Hay personas que dejan una huella imborrable en la vida de quienes tienen la fortuna de compartir con ellas un tramo del camino. Seres cuya sola presencia irradia bondad, cuya mansedumbre inspira confianza, cuya amistad es tesoro y refugio. Personas buenas, profundamente buenas.
Una de ellas, sin duda, fue José María Gómez Lázaro-Carrasco: el entrañable amigo que nos ha dejado hace tan poco. Con el corazón desgarrado sentimos hoy su ausencia; su partida nos ha sumido en un dolor profundo, en un desconcierto inquietante, en un vacío existencial que lacera lo más hondo del ser humano y que nos descubrimos incapaces de colmar.

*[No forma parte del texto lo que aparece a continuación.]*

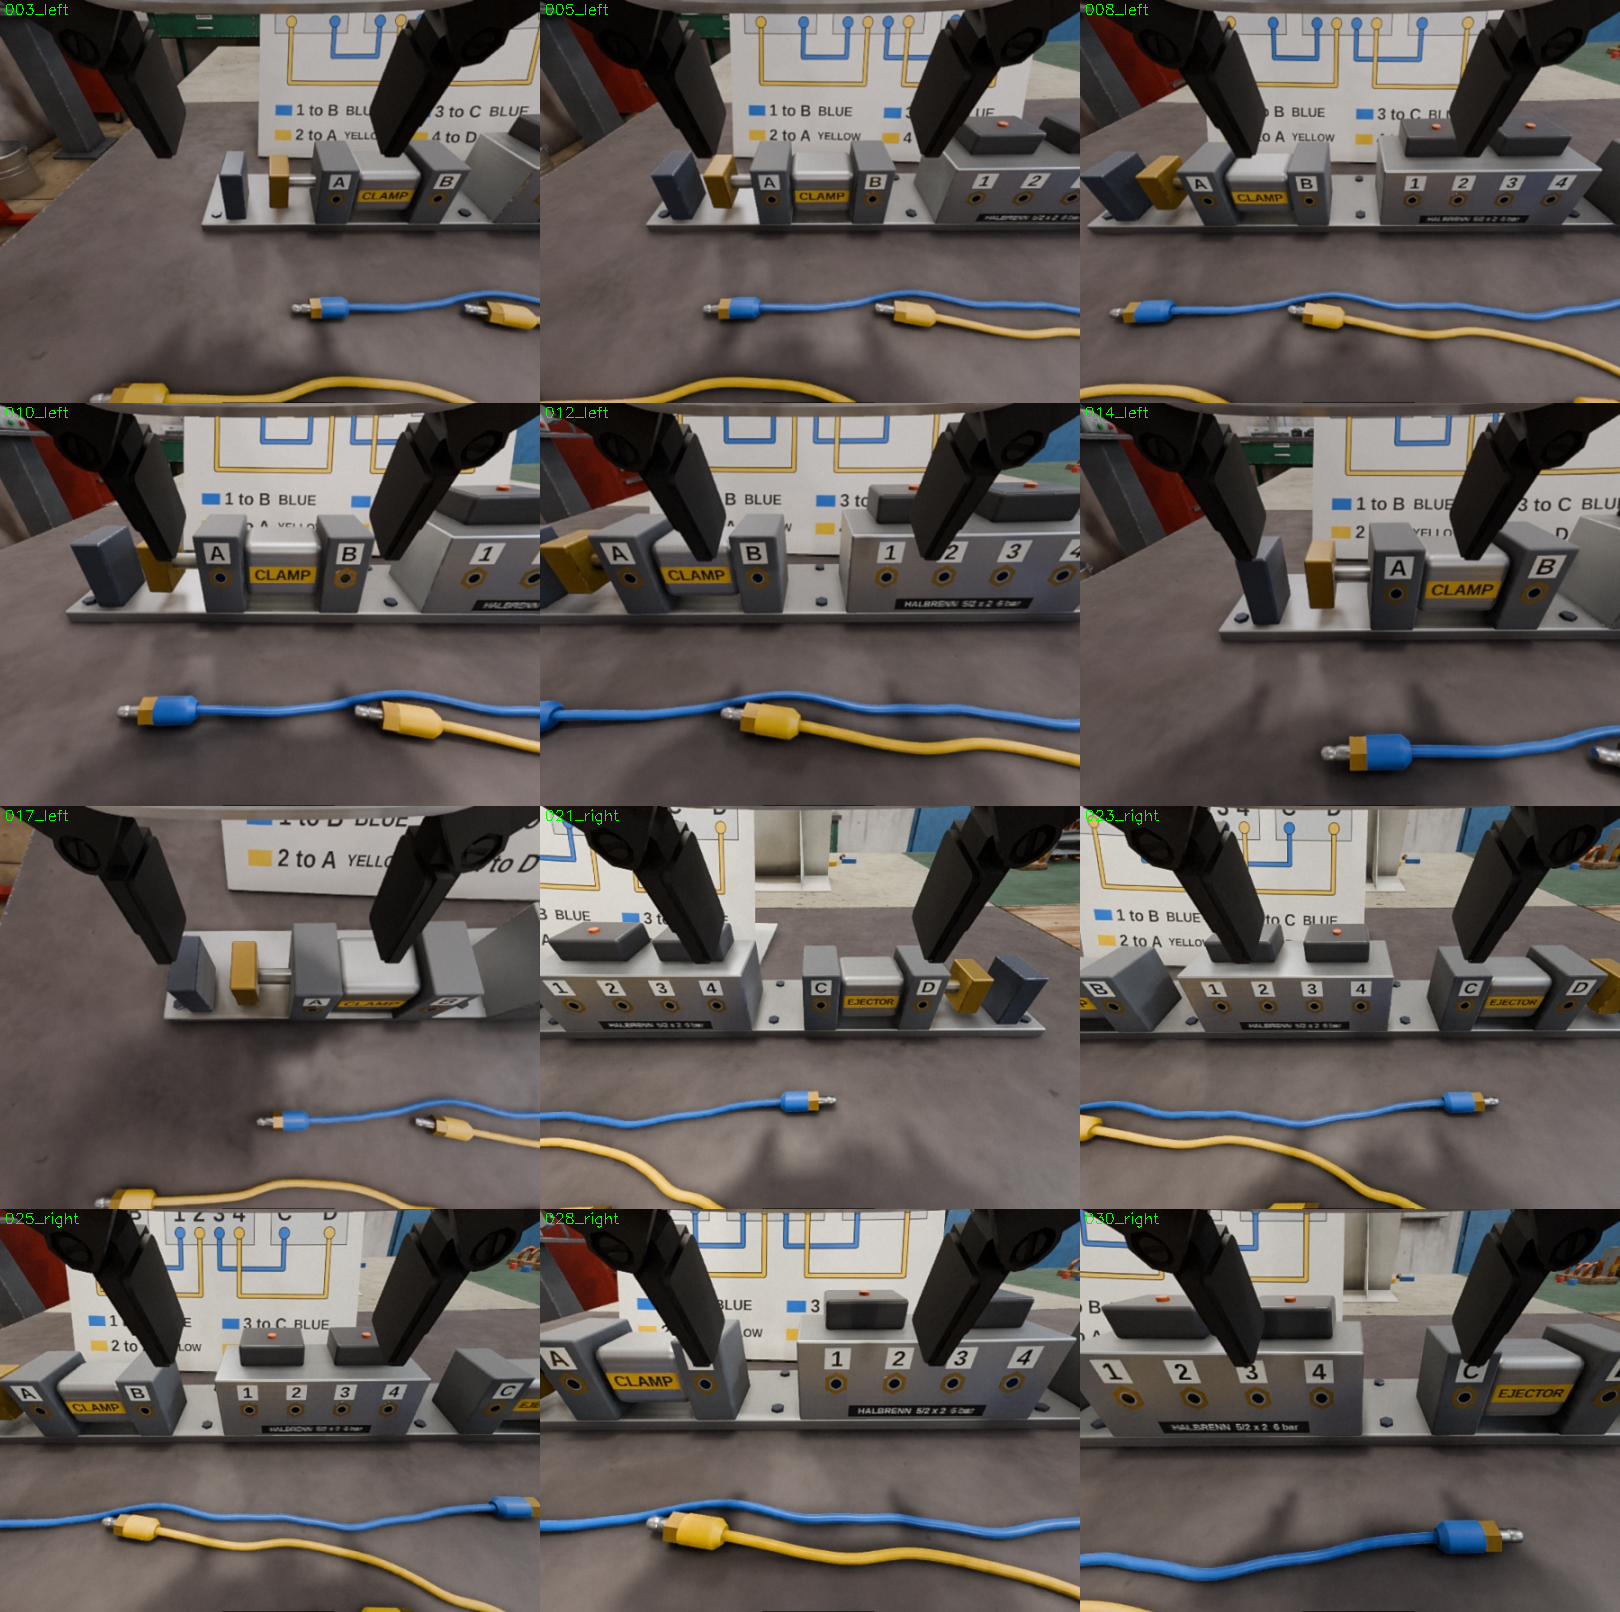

Y sin embargo, desde la fe que compartimos, hallamos un tenue resplandor que, aunque no disipa por completo la incomprensión y la absurda herida de la muerte, sí atenúa en parte su aspereza, dejándonos la certeza de que lo amado no desaparece, sino que permanece transformado en presencia eterna.
Hablar de José María, recordarlo hoy ante su familia y sus amigos más cercanos, es un atrevimiento que asumo con humildad, guiado únicamente por el afecto sincero y la amistad que nos unió en vida. Ponerle palabras a quien ya no camina entre nosotros es un acto difícil, porque su presencia se explica mejor con los gestos que dejó con la hondura de su mirada y la nobleza de su corazón. José María fue, y sigue siendo en la memoria que nos congrega, un ejemplo vivo de principios y valores humanos: diálogo constante, respeto profundo, confianza en el otro, fe firme en la educación como senda de dignidad. Él creía que toda vida se ennoblece al ser compartida, que el bien se multiplica cuando se siembra en común; y así lo practicó cada día, en la claridad de la conversación con sus semejantes. Si a esta impronta de humanidad añadimos los lazos de amistad que me unieron a él, entonces su recuerdo no es ya un deber ético, sino una gratitud necesaria y luminosa. Hoy, José María, al honrar tu memoria después de tu partida, celebramos tu modo de ser, imitamos tu manera de vivir: con honestidad, con ternura, con la certeza de que tu huella, aunque ausente en cuerpo, permanece entre nosotros como ejemplo a seguir.
Maestro de vocación y de vida, entregó su sabiduría a los alumnos, aunque confesaba aprender más de ellos que lo que a ellos enseñaba. Ejemplo en Adra dejó huella de luz donde otros apenas dejan paso. Reconoció en su hijo adoptivo la justicia merecida de un legado inmenso, pues su vida entera fue la virtud de olvidarse de sí mismo para darse a todos. Bendita suerte la de quienes lo tuvimos como amigo: prudente, sabio, cercano y afable. Qué riqueza la de quienes compartimos su bondad callada, su consejo sereno, su amistad verdadera. Gracias, José María, porque en tu entrega aprendimos el valor de la humildad, el peso noble del amor y la fuerza silenciosa de quien sirve sin esperar nada. ¡Gracias por haber sido, sencillamente, un hombre ejemplar!